From St. Petersburg to Tennessee

28 hours on the road, a suspicious trimmer, and a $200 “tour”

When my husband signed a work contract in the U.S., it was time to move the family.

The tickets were bought by his employer. Very expensive. Not exactly optimal, though: two layovers, a change of airports along the way, and nearly 28 hours door-to-door. With two kids, ages 5 and 10.

Oh well. We’ll manage! After all, it was America, almost the whole family together (our 20-year-old daughter stayed behind), and on someone else’s dime — too rare a chance to complain.

The St. Petersburg send-off

We loaded into a taxi around 3 a.m., since our first flight to Paris was at 6.

Things immediately started going sideways at the airport. During baggage screening, vigilant customs officers tore through our carefully packed suitcase, hunting for some mysterious device.

They found it: a tiny trimmer we’d forgotten about. The officers relaxed, while we stared at the mountain of clothes on the table and silently concluded our plane to Paris would leave without us. Time was running out.

But the polite detectives assured us we’d make it and somehow managed to squash everything back inside — though now our shoes and toothbrushes were neighbors now. Minor details.

At the check-in desk, a stern woman in uniform demanded we write down our exact U.S. address on a slip of paper. Clearly, the Motherland wasn’t eager to let us go.

Paris

Paris left little impression. The layover was too short for any leisure — we spent it sprinting through terminals to make our New York flight, joining boarding just in time.

Surprisingly, the transatlantic crossing went smoothly. Nothing memorable, nothing tragic.

New York

At JFK we stood in line for passport control for an hour and a half, collected our bags, and faced the question: how do we get to LaGuardia with two kids and eight suitcases? Answer: taxi.

A roomy minivan pulled up. The smiling driver greeted us in Russian and introduced himself as Misha. “Why so surprised?” he said. “There are over a million Russian speakers in New York.”

Delighted to find a kindred spirit so quickly, we asked if he could give us a little sightseeing tour before dropping us at the other airport.

– “Sure,” he said

– “How much?”

– “Well, usually $30 an hour. Depends how long you want to ride.”

We decided three hours would be enough and set a cap of $100.

Deal.

For the next two hours our driver never stopped talking, seasoning his Russian with English words he clearly couldn’t live without. He tried to cram in as much as possible — about New York and about himself:

He was Jewish, moved here with his wife from Uzbekistan after the USSR collapsed, the last of his family to leave. Currently on his fourth marriage — all wives from the former Soviet Union. Here, he claimed, he ran his own jewelry business. Successful.

And the taxi? Oh, that was just a hobby.

Uh-huh. My husband and I exchanged knowing looks.

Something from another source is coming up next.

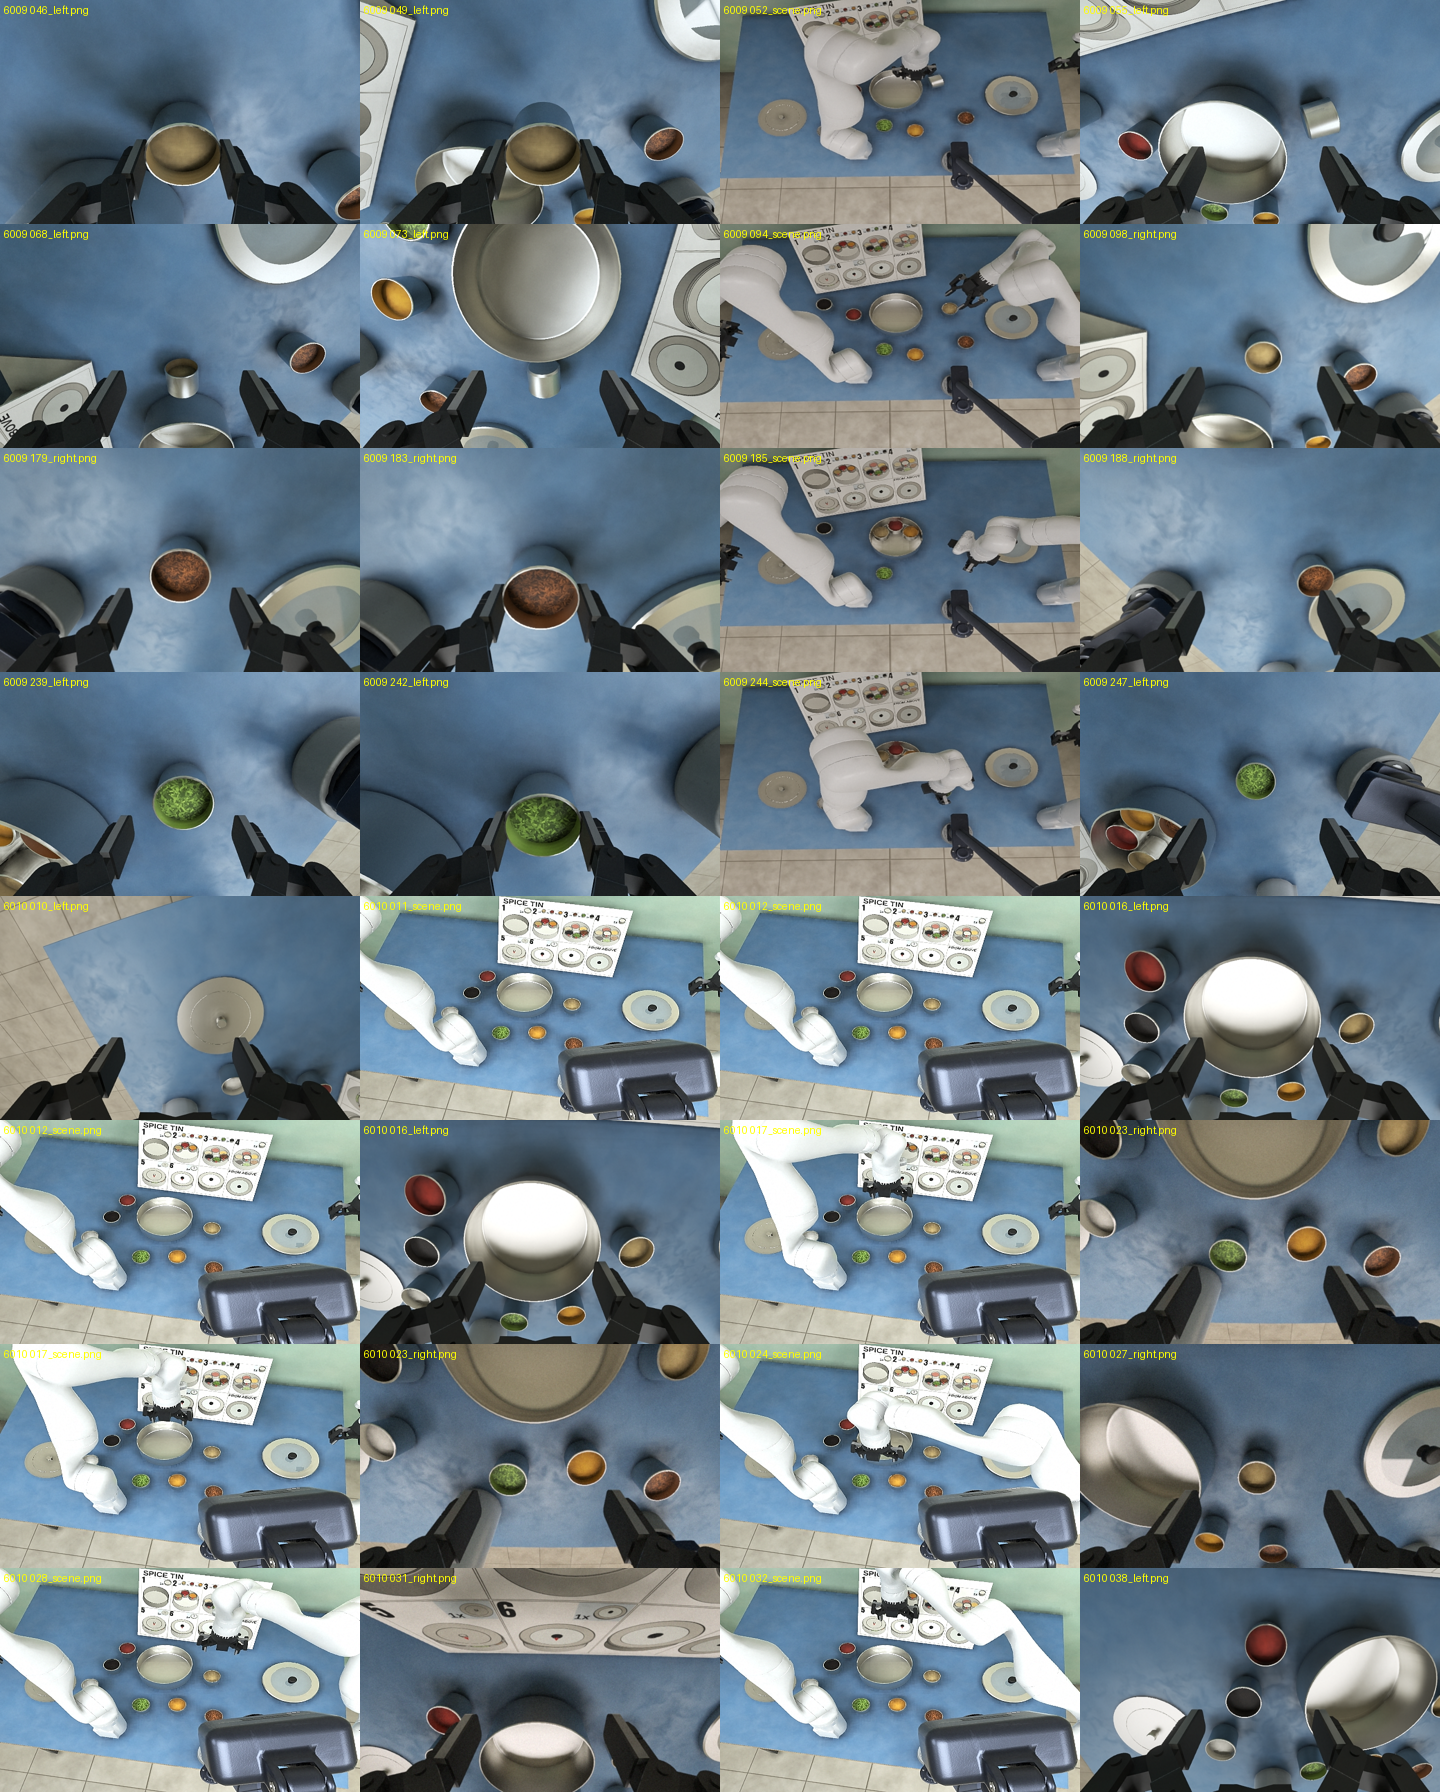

The tour itself was excellent — we drove through Manhattan, along Broadway and Fifth Avenue, sat in classic New York traffic jams:

We gawked at ordinary skyscrapers:

And at the ultra-thin ones — the city’s new architectural fad:

We even stopped to snap a photo with the Statue of Liberty in the background. The statue looked fabulous. Us — not so much. Twenty hours in airports and planes were written all over our faces.

The whirlwind tour wrapped up, and we pulled into LaGuardia.

– “How much?”

– “Two hundred dollars,” Misha said without batting an eye, conveniently forgetting our earlier $100 agreement.

We weren’t even surprised — so we didn’t bat an eye either. And honestly, the tour had exceeded expectations. We even tossed in a tip — to support that “jewelry business” of his — and shuffled off to check in for our next flight, nudging our half-asleep kids forward.

The final stretch

I barely remember the last flight. My husband and I were hanging on by a thread, so once we wedged our snoring kids into their seats, we immediately passed out ourselves. We woke only as the plane landed, 10:50 p.m. local time — 6 a.m. Moscow time.

Curiously, that wall of exhaustion turned into an unexpected bonus: fast adaptation to the new time zone. We went to bed in sync with our “old” clocks, and when we woke, it felt natural to switch into the new rhythm. Moscow and its time instantly became a distant abstraction.

The original Russian version of this article was published on September 13, 2019.